- Genres: Punk rock, hardcore punk, indie rock, folk punk, emo
- Instruments: Drums, percussion
- Years active: 1992–present
- Labels: Vermiform Records, Lookout! Records, Kill Rock Stars

= Brooks Headley =

American musician and chef

Brooks Headley is an American musician and chef, best known as the drummer in several hardcore punk and indie rock bands.

Headley was the executive pastry chef at Del Posto, a New York Times-rated four-star restaurant, in New York City. He left Del Posto to open a vegetarian burger restaurant, Superiority Burger.

==Musical career==
Headley played drums in the Baltimore-area hardcore band fifth column in the early 90s, with guitarist Dave Dagdigian before going on to join/emo band Universal Order of Armageddon from 1992 to 1994. With Universal Order of Armageddon bandmate Tonie Joy, he also joined the final lineup of the political hardcore band Born Against in 1993.

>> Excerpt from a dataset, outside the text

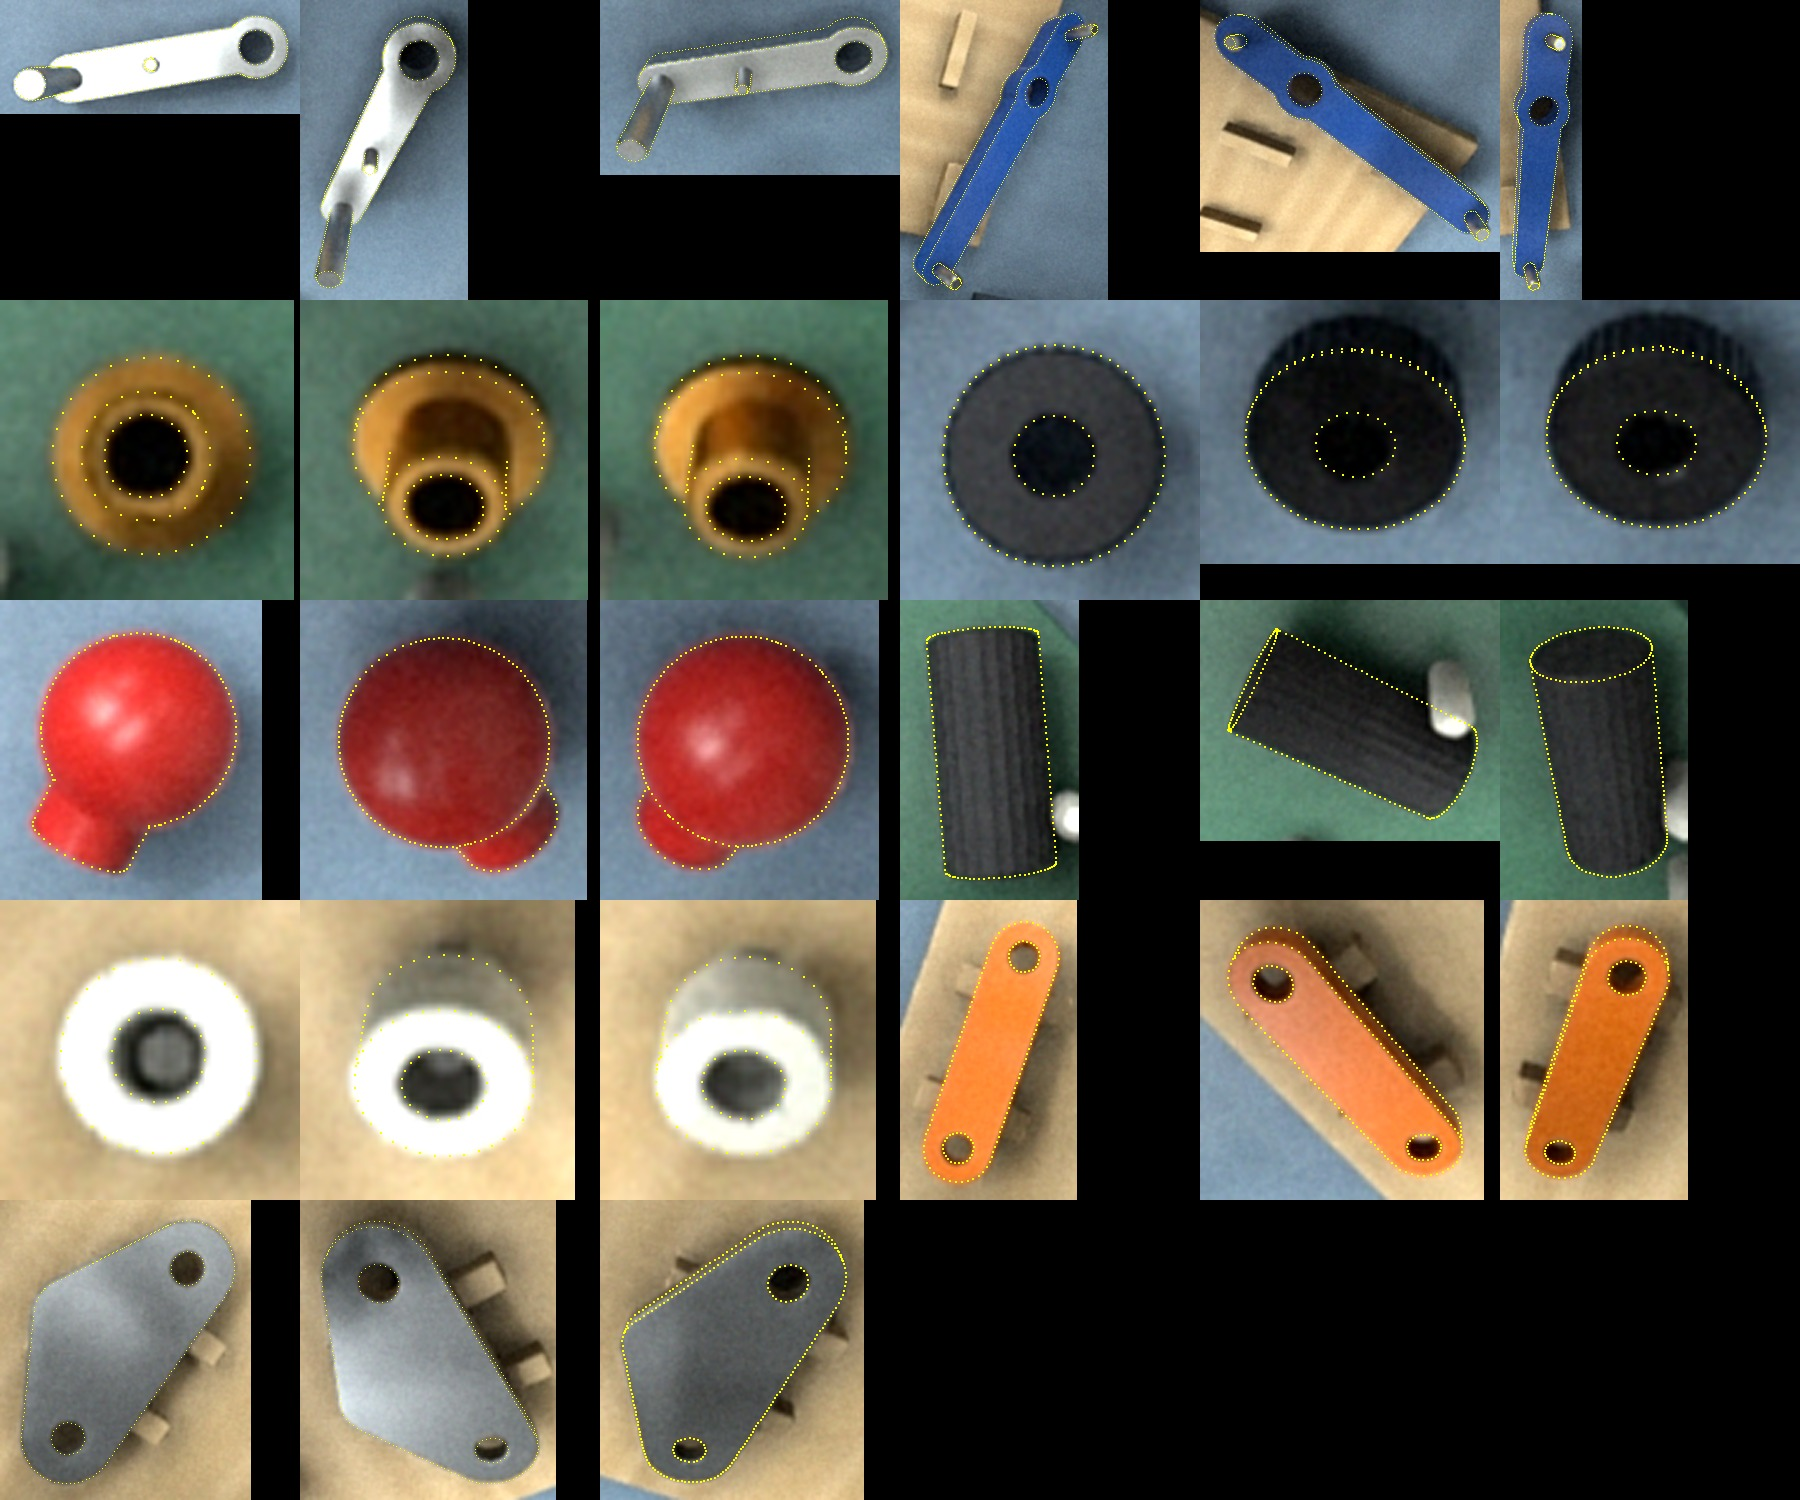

Later that year, he moved to Richmond, Virginia, and co-founded the group (Young) Pioneers, with whom he remained for several years. Through the remainder of the 1990s, he had brief stints in Men's Recovery Project and The Great Unraveling, followed by more extended time in Skull Kontrol and Wrangler Brutes.

Headley has formed the band Oldest with guitarist Mick Barr of Orthrelm. Additionally, he is active with Universal Order of Armageddon, who again began performing in 2010.

==Personal life==
In 1999, Headley earned a bachelor's degree from the University of Maryland, where he was a member of the Golden Key National Honor Society.

In May 2013, Headley won the prestigious "Outstanding Pastry Chef" from the James Beard Foundation for his work at the New York restaurant, Del Posto. In 2019, Headley was nominated for the James Beard Foundation Award "Best Chef: New York City" for Superiority Burger.